В первый раз это ее ошеломило. Она не знала, что это значит, и первые мысли, которые начали в ней шевелиться, были догадками относительно возможной причины случившегося. Луна светила в окно кухни, когда она проснулась, почувствовав, как жидкость струится меж ее бедер, и ей подумалось, что это какой-нибудь волк, быть может, неравнодушный к ней, как это обычно бывает у волков, и который — кто знает? — живет где-нибудь на луне, укусил ее в промежность, пока она спала, и несколько раз покусывал ее столь нежно, что она даже не проснулась, но достаточно сильно, чтобы прокусить кожу. Теория эта была предельно расплывчатой, однако вскоре из нее начало расти некое дикое рассуждение, словно какая-нибудь пролетавшая мимо птичка обронила зернышко в ее разум.
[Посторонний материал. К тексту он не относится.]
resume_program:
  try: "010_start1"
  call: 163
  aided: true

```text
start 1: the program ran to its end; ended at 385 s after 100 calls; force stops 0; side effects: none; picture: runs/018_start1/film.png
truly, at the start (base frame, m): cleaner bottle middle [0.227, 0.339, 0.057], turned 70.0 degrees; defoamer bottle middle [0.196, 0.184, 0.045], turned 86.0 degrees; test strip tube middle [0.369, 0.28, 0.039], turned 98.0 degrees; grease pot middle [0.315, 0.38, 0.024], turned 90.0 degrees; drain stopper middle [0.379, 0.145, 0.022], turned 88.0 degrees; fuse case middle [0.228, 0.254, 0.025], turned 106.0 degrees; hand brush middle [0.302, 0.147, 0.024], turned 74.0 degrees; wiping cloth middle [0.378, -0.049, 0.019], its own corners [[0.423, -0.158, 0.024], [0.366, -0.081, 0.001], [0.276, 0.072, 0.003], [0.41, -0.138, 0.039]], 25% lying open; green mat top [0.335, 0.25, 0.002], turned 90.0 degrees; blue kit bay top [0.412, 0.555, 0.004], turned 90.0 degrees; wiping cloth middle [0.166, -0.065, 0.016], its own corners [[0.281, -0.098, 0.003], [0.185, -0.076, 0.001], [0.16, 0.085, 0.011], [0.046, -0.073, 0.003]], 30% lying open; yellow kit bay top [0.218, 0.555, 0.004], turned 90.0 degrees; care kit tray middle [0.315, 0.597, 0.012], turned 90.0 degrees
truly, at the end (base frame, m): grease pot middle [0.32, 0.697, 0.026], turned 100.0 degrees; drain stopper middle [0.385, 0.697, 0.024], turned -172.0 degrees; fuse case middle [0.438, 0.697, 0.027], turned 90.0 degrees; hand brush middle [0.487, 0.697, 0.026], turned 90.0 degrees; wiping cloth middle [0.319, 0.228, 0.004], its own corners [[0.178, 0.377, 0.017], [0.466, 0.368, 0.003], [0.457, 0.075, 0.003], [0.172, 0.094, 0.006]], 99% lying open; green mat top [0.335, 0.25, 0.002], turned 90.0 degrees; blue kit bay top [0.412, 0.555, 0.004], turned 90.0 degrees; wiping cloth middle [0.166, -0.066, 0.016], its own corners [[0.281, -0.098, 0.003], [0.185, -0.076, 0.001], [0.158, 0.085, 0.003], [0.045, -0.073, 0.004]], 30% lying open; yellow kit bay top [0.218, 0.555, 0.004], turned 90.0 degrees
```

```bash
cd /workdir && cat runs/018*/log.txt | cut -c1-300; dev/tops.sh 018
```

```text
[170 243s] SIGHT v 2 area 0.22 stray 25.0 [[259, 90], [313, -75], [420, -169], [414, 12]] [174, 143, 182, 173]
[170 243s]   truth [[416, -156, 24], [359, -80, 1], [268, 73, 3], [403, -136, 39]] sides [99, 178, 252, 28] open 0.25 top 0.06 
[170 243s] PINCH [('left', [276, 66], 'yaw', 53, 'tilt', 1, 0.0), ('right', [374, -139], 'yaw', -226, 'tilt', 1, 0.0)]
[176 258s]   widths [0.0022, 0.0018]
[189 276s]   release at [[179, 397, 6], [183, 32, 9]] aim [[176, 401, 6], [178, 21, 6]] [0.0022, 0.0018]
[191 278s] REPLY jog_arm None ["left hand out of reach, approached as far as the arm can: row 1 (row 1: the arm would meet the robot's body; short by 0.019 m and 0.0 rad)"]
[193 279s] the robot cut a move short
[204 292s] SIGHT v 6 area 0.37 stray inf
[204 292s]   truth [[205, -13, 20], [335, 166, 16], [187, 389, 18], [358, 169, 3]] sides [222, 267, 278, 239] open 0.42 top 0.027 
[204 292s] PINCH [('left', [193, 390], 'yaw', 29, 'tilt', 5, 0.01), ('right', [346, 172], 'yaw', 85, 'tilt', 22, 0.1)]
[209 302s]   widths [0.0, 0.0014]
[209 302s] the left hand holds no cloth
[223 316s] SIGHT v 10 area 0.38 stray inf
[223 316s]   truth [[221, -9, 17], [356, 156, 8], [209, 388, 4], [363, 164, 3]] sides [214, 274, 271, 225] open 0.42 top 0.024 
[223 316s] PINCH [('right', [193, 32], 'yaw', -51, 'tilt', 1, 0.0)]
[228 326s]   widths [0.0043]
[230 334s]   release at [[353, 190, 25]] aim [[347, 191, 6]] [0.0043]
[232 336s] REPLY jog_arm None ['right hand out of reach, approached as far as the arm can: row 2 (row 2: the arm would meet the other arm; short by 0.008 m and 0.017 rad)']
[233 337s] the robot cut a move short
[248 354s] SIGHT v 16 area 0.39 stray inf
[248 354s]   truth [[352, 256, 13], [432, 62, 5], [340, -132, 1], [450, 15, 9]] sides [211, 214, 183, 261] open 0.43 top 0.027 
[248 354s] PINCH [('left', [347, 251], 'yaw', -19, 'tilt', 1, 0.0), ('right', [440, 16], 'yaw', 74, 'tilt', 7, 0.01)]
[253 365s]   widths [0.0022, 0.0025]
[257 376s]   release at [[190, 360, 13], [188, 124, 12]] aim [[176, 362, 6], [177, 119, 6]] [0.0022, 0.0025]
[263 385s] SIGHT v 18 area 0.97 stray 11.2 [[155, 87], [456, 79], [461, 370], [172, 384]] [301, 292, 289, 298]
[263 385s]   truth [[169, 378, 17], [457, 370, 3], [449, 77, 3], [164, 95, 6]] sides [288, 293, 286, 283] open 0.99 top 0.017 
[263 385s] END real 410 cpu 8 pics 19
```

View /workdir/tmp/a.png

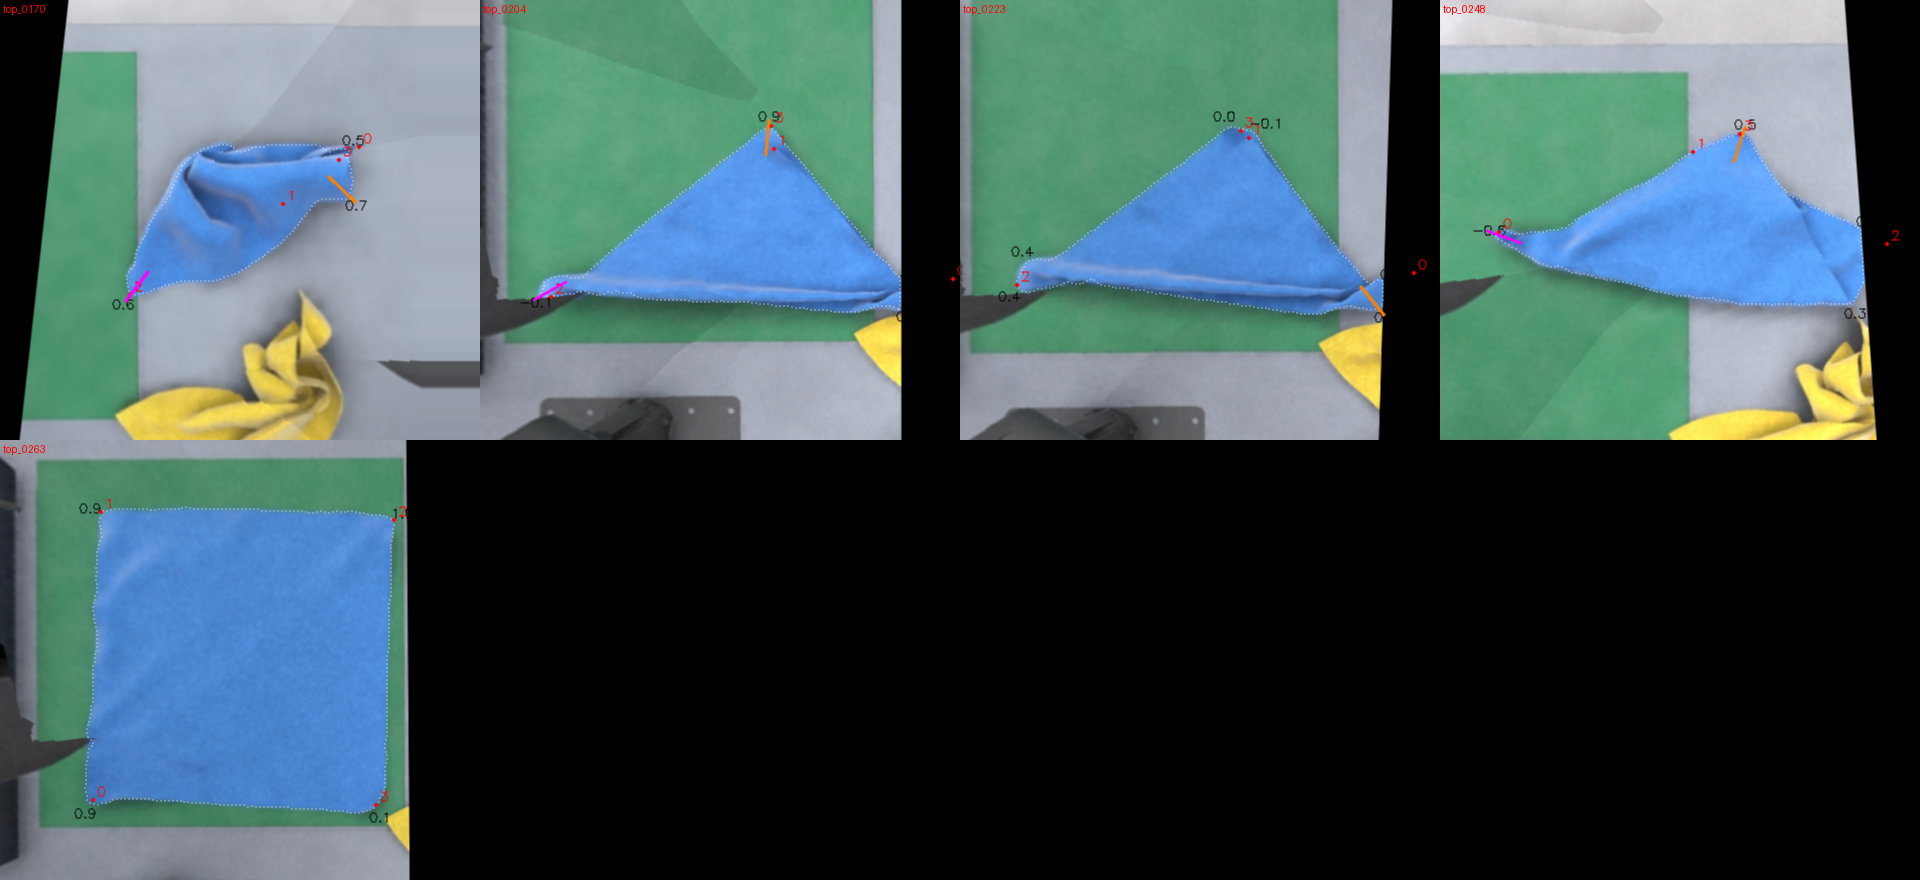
Кровь продолжала идти несколько дней, которые показались ей целой вечностью. До той поры у нее не было четкого понятия ни о прошлом, ни о будущем, ни о длительности времени — только о беспредельном настоящем моменте. Ночью она украдкой пробралась в пустой дом в поисках тряпок, чтобы остановить кровь; в монастыре ее немного научили элементарной гигиене, достаточно, чтобы уметь закапывать собственные экскременты и смывать с себя естественные выделения, и хотя монахини не могли объяснить ей, как все должно быть, она сделала все как надо, но не из брезгливости, а из стыда.
В комнатах, которые не открывались с того дня, когда герцог, родившийся со всеми зубами, с криком появился на свет, откусил материнский сосок и заплакал, она нашла полотенца, простыни и наволочки. В заросших паутиной платяных шкафах она отыскала лишь однажды надеванные бальные платья, а в углу его кровавой комнаты — сваленные грудой саваны, ночные рубашки и погребальные костюмы, в которые были завернуты лакомые кусочки из герцогского рациона. Она разорвала на полоски самые впитывающие ткани и неуклюже запеленала себя. В процессе всех этих поисков она наткнулась на зеркало, над поверхностью которого герцог проходил, как ветер над куском льда.